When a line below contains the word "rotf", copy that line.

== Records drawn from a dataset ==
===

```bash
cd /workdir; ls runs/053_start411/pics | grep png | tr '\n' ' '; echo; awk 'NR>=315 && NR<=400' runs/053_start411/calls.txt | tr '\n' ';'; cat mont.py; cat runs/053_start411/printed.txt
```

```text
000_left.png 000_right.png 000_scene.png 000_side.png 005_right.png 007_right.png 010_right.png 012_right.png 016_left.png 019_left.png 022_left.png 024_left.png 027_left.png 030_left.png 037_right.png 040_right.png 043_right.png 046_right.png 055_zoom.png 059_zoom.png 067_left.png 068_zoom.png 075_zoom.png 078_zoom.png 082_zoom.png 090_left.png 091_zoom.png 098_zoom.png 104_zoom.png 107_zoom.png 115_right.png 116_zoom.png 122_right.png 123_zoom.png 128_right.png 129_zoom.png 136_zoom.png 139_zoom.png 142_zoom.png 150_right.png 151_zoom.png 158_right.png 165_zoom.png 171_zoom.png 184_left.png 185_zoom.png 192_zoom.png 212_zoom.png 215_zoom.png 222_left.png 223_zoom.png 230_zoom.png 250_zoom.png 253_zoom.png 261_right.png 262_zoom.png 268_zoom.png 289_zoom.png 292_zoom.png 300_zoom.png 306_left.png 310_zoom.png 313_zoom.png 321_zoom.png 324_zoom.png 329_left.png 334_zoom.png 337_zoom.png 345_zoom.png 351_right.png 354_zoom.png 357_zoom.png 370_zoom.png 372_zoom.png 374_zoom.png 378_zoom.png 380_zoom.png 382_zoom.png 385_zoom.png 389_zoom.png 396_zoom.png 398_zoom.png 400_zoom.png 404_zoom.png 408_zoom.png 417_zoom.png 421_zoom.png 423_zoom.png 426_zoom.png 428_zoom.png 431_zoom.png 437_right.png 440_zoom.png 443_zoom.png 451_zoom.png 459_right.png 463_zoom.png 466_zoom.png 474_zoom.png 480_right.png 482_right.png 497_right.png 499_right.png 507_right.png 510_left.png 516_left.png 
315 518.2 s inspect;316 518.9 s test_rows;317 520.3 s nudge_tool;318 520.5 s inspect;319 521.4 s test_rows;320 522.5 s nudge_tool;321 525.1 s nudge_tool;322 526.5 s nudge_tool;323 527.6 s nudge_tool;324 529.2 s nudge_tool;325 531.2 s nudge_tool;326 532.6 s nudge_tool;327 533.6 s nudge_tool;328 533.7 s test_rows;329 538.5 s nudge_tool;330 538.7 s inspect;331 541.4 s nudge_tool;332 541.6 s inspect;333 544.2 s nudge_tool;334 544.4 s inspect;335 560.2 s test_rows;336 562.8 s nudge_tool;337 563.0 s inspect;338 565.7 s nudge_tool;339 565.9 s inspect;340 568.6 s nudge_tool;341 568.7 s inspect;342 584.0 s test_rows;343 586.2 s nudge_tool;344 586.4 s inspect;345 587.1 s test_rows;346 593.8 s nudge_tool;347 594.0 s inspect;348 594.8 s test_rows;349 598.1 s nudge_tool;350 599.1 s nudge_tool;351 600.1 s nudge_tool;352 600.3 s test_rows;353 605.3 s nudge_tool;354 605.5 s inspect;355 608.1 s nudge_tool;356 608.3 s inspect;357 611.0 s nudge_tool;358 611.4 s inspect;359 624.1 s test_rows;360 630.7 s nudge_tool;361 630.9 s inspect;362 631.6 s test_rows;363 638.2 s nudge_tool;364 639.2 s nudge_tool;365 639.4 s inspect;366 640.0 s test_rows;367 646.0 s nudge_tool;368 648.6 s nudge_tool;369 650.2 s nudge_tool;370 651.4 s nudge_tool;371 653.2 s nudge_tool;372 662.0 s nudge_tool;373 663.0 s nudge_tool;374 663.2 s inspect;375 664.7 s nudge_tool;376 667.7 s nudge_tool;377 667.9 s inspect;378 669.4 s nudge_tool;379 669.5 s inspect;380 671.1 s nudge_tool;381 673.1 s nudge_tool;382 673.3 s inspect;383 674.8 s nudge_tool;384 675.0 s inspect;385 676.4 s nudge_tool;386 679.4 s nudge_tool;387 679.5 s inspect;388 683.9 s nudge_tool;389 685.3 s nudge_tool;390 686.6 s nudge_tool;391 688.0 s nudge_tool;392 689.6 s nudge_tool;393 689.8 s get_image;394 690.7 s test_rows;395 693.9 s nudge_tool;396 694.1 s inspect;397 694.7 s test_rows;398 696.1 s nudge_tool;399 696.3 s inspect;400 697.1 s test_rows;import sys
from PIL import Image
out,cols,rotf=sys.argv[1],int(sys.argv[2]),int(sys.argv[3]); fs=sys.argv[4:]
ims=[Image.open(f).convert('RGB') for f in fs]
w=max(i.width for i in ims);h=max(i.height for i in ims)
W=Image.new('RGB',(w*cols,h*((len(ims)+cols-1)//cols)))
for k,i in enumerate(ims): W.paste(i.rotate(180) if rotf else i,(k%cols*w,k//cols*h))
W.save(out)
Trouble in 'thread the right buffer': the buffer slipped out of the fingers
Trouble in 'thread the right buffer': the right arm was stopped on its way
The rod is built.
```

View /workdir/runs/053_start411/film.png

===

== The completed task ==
out,cols,rotf=sys.argv[1],int(sys.argv[2]),int(sys.argv[3]); fs=sys.argv[4:]
for k,i in enumerate(ims): W.paste(i.rotate(180) if rotf else i,(k%cols*w,k//cols*h))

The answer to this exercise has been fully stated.